Ex-presidente pode ter armas sob custódia de empresa importadora

Gabriel Rodrigues06 de julho de 2026 às 22:55
Defesa de Bolsonaro explica paradeiro de armas não encontradas

A defesa do ex-presidente Jair Bolsonaro enviou nesta segunda-feira, 6, uma explicativa ao ministro Alexandre de Moraes do Supremo Tribunal Federal (STF) sobre o paradeiro de duas armas registradas no nome do ex-capitão, que não foram localizadas pelo Batalhão de Polícia do Exército de Brasília.
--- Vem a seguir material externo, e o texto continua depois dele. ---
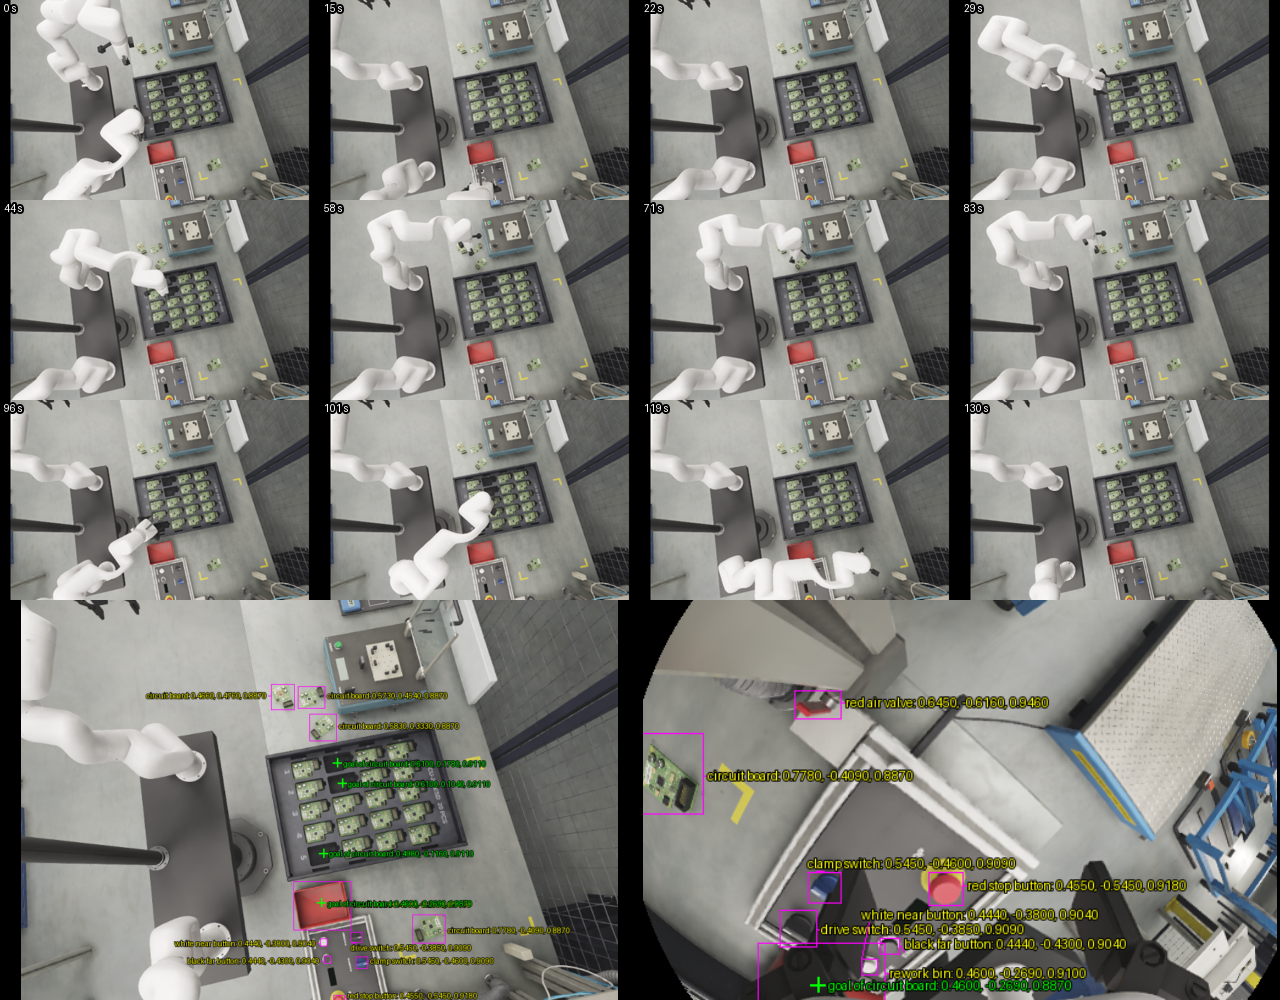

Conforme os advogados, essas armas continuam sob custódia da empresa responsável pela sua importação. No documento, os defensores afirmam que as armas nunca saíram das instalações da empresa, o que justificaria sua permanência ali.

A defesa solicita ao ministro uma orientação sobre como proceder para que as armas sejam entregues à Superintendência Regional da Polícia Federal.

Ainda nesta questão, o comandante do Batalhão de Polícia do Exército, tenente-coronel Caio de Vargas Lisbôa, informou que seis das oito armas que estavam sob sua responsabilidade foram entregues à Polícia Federal. Ele indicou que uma pistola e uma espingarda, listadas na ordem de apreensão do ministro, estão ausentes do batalhão.

As armas não localizadas incluem uma pistola Forjas Taurus (calibre .380) e uma espingarda Maestro Arms Company (calibre 12 GA), ambas com registros regulamentares.

As decisões do ministro Moraes, que incluem a revogação do Certificado de Registro de Colecionador do ex-presidente para oito das dez armas mencionadas, foram tomadas após a confirmação da prisão domiciliar de Bolsonaro.

Recentemente, uma pistola do ex-presidente foi encontrada no veículo de um militar que faz parte da sua segurança, resultando na abertura de um inquérito pela Polícia Civil do Distrito Federal.